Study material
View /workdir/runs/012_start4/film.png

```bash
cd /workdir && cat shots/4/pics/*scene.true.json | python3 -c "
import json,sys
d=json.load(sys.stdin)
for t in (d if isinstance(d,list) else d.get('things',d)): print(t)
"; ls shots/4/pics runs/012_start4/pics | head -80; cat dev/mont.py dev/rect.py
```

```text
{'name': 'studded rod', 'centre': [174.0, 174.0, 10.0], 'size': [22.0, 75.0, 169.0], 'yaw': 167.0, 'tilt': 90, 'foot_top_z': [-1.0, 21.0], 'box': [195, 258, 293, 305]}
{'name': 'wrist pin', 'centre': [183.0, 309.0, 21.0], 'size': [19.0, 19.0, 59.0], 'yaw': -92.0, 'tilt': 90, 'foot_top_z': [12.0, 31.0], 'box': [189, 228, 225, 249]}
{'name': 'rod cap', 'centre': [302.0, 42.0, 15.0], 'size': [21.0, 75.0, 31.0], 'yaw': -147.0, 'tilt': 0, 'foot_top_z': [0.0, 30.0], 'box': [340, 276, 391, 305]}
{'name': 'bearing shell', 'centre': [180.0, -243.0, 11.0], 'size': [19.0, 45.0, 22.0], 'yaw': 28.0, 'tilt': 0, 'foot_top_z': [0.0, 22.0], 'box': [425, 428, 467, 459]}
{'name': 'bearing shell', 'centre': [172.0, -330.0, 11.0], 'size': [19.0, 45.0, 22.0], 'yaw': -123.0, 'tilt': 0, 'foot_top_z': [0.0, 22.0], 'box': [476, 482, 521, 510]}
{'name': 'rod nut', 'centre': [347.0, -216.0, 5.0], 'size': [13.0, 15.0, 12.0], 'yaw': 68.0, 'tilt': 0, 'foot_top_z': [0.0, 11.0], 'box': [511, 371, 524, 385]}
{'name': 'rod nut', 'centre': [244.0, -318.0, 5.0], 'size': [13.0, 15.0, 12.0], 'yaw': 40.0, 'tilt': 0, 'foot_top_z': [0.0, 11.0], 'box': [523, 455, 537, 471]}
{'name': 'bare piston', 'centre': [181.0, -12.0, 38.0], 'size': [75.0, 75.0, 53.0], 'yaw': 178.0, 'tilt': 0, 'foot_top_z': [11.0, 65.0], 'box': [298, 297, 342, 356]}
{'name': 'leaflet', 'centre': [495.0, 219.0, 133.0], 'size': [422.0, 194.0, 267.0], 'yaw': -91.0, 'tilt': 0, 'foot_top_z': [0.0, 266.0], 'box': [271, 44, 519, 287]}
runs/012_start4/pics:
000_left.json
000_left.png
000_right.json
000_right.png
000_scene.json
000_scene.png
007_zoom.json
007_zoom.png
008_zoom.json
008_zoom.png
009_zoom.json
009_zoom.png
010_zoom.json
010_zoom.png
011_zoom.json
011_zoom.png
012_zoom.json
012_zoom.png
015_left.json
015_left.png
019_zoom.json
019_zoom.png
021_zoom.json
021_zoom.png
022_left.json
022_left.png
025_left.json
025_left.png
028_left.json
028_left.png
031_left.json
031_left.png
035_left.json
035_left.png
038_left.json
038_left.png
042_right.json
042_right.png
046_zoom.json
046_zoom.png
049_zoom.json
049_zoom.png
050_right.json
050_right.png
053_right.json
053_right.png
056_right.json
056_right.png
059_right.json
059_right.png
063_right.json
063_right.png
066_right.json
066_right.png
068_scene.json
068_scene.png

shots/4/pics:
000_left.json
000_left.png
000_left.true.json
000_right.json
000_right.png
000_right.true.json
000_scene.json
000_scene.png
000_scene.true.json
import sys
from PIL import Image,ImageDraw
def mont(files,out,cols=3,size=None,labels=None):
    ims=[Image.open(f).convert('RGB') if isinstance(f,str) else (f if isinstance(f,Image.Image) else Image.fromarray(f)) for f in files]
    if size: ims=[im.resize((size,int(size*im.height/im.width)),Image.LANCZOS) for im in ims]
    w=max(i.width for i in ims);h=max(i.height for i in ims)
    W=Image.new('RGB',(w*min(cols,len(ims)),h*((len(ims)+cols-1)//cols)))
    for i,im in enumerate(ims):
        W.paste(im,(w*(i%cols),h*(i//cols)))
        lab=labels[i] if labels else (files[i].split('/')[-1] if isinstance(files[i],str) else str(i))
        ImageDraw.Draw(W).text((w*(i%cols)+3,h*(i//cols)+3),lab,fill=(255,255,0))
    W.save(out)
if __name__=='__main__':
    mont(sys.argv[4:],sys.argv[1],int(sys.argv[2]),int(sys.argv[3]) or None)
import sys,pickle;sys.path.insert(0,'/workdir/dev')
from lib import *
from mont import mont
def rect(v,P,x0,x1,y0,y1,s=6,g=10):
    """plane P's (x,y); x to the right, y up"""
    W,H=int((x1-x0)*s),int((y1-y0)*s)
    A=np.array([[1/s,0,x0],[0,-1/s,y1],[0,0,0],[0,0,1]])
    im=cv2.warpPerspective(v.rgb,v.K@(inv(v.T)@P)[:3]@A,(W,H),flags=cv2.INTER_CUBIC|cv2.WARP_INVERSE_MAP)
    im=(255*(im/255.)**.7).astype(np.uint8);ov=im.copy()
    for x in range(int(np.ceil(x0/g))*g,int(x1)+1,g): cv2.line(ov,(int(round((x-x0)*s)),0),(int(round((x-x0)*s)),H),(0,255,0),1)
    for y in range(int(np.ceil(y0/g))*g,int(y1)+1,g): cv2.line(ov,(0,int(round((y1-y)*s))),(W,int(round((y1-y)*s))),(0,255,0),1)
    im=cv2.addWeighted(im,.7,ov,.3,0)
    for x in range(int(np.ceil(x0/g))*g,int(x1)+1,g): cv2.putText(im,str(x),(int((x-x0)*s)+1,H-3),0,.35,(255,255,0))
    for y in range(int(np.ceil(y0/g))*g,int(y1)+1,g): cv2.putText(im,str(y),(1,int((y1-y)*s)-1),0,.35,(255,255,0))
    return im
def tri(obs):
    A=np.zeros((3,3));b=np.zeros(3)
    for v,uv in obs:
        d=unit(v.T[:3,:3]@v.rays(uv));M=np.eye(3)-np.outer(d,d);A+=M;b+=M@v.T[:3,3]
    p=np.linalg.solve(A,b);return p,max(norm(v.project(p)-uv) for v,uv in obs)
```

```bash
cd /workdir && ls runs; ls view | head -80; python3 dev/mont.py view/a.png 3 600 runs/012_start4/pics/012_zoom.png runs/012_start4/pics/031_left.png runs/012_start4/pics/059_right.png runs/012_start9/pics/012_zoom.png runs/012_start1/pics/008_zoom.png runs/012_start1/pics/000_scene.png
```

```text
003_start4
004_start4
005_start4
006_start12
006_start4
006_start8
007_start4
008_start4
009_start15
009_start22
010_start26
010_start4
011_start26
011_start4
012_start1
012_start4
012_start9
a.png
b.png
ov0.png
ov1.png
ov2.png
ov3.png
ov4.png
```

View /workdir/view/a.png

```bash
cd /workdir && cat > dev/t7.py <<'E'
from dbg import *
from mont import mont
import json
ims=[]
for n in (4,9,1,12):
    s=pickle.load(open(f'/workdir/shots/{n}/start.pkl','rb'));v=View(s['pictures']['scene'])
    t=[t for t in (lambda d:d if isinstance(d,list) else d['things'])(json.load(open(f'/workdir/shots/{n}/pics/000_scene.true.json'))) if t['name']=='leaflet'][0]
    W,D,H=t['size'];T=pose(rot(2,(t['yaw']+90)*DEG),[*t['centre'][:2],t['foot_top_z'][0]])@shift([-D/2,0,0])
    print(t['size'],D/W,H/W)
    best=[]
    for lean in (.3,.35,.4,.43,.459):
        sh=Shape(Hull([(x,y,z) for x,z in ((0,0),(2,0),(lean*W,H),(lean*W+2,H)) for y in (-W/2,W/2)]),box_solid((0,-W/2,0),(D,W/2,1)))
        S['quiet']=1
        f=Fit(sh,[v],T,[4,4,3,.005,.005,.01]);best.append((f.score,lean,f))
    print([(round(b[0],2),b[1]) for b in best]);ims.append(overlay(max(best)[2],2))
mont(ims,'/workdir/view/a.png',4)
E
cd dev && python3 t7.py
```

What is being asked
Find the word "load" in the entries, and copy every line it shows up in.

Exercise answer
d=json.load(sys.stdin)
    s=pickle.load(open(f'/workdir/shots/{n}/start.pkl','rb'));v=View(s['pictures']['scene'])
    t=[t for t in (lambda d:d if isinstance(d,list) else d['things'])(json.load(open(f'/workdir/shots/{n}/pics/000_scene.true.json'))) if t['name']=='leaflet'][0]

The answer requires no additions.